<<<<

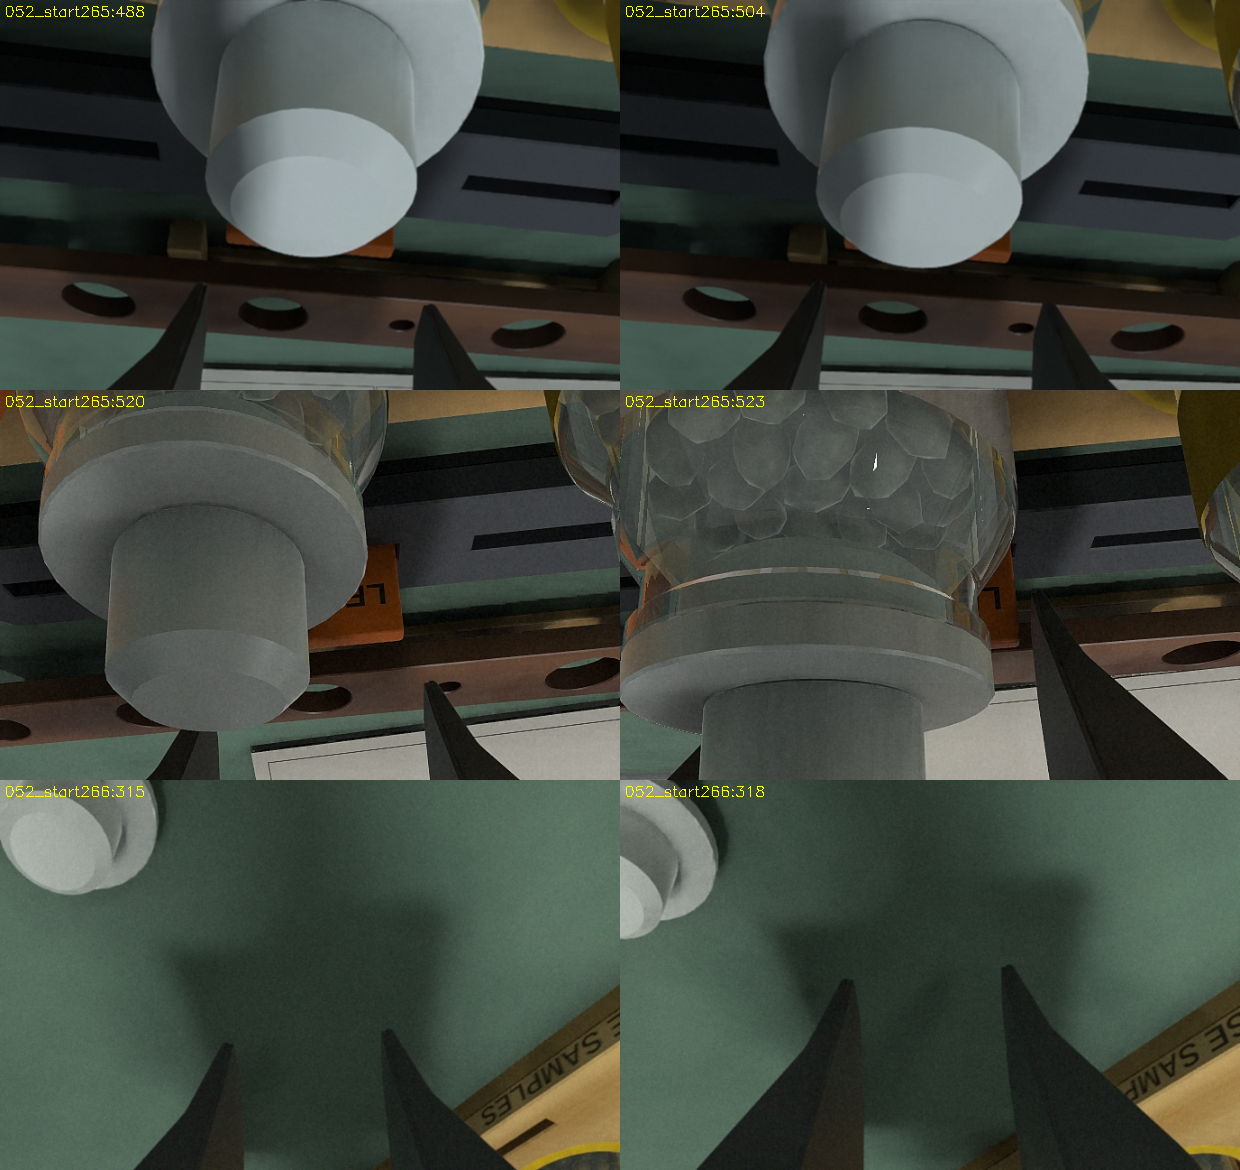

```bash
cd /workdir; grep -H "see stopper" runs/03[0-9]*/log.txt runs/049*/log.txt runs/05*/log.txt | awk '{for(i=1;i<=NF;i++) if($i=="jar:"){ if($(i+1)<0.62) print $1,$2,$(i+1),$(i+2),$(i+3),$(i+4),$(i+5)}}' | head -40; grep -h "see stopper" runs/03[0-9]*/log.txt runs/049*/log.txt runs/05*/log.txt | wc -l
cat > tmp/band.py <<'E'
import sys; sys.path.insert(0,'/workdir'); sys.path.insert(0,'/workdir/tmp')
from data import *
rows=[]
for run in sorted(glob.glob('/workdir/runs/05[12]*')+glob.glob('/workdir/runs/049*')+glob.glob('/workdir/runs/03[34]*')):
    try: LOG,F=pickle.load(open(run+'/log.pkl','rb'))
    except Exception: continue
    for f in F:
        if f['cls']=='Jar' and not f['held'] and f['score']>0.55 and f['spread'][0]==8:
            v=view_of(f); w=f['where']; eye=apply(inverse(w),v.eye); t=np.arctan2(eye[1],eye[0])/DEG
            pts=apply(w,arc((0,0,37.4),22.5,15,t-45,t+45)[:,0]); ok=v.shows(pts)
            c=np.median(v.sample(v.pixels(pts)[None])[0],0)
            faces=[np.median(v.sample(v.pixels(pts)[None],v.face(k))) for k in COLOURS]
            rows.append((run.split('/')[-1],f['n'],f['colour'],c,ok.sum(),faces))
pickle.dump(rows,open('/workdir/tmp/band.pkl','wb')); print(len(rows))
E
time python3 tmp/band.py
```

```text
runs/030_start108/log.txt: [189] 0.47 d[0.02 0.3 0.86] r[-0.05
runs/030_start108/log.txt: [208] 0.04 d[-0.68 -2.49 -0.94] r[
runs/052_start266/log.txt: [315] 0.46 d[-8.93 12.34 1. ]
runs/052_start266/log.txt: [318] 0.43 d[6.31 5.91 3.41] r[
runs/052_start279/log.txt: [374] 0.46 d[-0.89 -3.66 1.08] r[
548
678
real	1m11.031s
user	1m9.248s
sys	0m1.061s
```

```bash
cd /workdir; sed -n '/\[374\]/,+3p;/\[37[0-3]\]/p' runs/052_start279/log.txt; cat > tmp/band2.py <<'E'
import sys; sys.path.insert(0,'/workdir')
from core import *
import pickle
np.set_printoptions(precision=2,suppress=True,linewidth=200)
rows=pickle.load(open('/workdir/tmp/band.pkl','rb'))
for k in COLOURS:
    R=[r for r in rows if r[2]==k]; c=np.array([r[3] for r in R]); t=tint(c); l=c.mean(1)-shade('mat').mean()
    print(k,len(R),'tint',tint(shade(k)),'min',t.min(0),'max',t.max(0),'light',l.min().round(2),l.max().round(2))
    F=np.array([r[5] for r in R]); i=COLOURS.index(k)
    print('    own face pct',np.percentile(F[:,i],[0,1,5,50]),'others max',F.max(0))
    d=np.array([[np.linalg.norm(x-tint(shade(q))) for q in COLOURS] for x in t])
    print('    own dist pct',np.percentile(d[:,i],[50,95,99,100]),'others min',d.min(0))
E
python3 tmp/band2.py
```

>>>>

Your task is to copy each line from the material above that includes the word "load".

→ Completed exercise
    try: LOG,F=pickle.load(open(run+'/log.pkl','rb'))
rows=pickle.load(open('/workdir/tmp/band.pkl','rb'))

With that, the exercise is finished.